Supreme Court of Indiana.

STATE of Indiana, Appellant (Plaintiff below), v. Thomas A. QUIRK, Appellee (Defendant below).

No. 30S01-0410-CR-458.

Decided: February 14, 2006

Steve Carter, Attorney General of Indiana, Zachary J. Stock, Deputy Attorney General, Indianapolis, for Appellant. Gregory A. Brand, Greenfield, for Appellee.


Case Summary

Defendant Thomas A. Quirk was charged with dealing in cocaine as a Class A felony in violation of Ind.Code § 35-48-4-1 and possession of cocaine as a Class C felony in violation of Ind.Code § 35-48-4-6.   After a hearing the trial court granted Quirk's motion to suppress evidence seized by law enforcement officers during a search of his truck following a routine traffic stop.   On appeal the Court of Appeals reversed.   Concluding that the law enforcement officers' search was not reasonable within the meaning of Article 1, Section 11 of the Indiana Constitution, we now affirm the trial court's judgment.

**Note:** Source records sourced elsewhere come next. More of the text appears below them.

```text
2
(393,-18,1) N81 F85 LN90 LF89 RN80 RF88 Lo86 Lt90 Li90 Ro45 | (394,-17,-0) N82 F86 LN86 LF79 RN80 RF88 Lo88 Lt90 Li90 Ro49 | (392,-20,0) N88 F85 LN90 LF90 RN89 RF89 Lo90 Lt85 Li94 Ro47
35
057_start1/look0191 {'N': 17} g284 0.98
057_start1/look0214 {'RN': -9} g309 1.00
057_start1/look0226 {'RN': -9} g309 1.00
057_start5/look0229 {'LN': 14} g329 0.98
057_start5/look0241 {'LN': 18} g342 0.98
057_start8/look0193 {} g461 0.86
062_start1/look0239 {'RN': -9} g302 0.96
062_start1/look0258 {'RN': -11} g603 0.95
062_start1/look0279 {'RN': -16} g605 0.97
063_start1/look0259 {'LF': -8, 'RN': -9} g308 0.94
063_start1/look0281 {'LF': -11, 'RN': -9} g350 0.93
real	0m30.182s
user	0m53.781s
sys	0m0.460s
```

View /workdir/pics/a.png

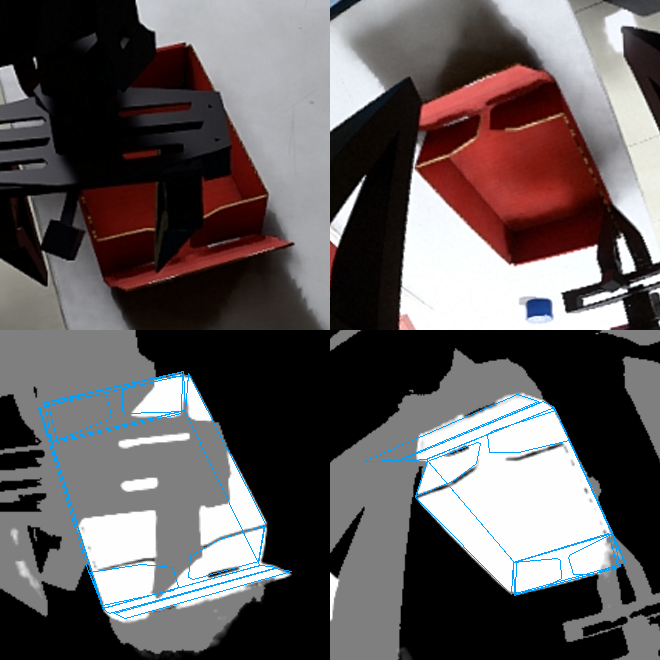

Facts and Procedural History

The facts in this case are undisputed.   In the early morning hours of March 17, 2001, Thomas A. Quirk was traveling eastbound on Interstate Highway 70 through Hancock County, driving a semi tractor-trailer.   Indiana State Trooper Timothy Denny observed that one of the headlights on Quirk's truck was out.   While pursuing another vehicle for speeding, Trooper Denny radioed a fellow Trooper in the area and gave him the headlight information.   Responding to the call, State Trooper Mitchell Blocher activated his emergency lights and pulled Quirk over at the entrance ramp to a rest area.   After explaining why he had initiated the traffic stop, Trooper Blocher obtained Quirk's driver's license, registration, logbook and bill of lading.   The Trooper found nothing unusual about the registration and logbook, and the bill of lading reported that Quirk was traveling from Arizona to West Virginia with a cargo of lettuce.   Directing Quirk to accompany him to the patrol car, Trooper Blocher sat in the driver's seat and Quirk sat in the front passenger seat.   Trooper Blocher then began writing a warning ticket for the unilluminated headlight.   As a part of the ticket writing process, Trooper Blocher conducted a check on his laptop computer of Quirk's driving record.   The check revealed no outstanding warrants and a valid driver's license issued by the State of California.   However, the information on the Trooper's computer screen indicated that Quirk was known under three different aliases.   When questioned, Quirk replied that he had “used aliases a long time ago because he had problems with his [driver's] license.”   Tr. at 39.   Using his police radio Trooper Blocher contacted the State Police Post and requested that a “Triple I” (criminal history) check of Quirk be conducted.

Hearing the Triple I request over his own radio, Trooper Denny came to the scene, exited his patrol car, got into the back seat of Trooper Blocher's car and sat directly behind Quirk.   At that point the response to the criminal history check came on Trooper Blocher's cellular telephone.   Still completing paperwork for the warning ticket, Trooper Blocher handed the phone to Trooper Denny.   The dispatcher advised Trooper Denny that Quirk's criminal history consisted of “four to six entries for possibly trafficking in narcotics.”   Tr. at 117-18.   All entries were dated between 1970 and 1988.   Tr. at 118.   Trooper Denny then asked Quirk if he had ever been arrested, to which Quirk responded that he had once been an enforcer for a union and during that period he was arrested for battery.   Tr. at 118-19.   Trooper Blocher then gave Quirk a warning ticket for the headlight and advised Quirk that he was free to leave.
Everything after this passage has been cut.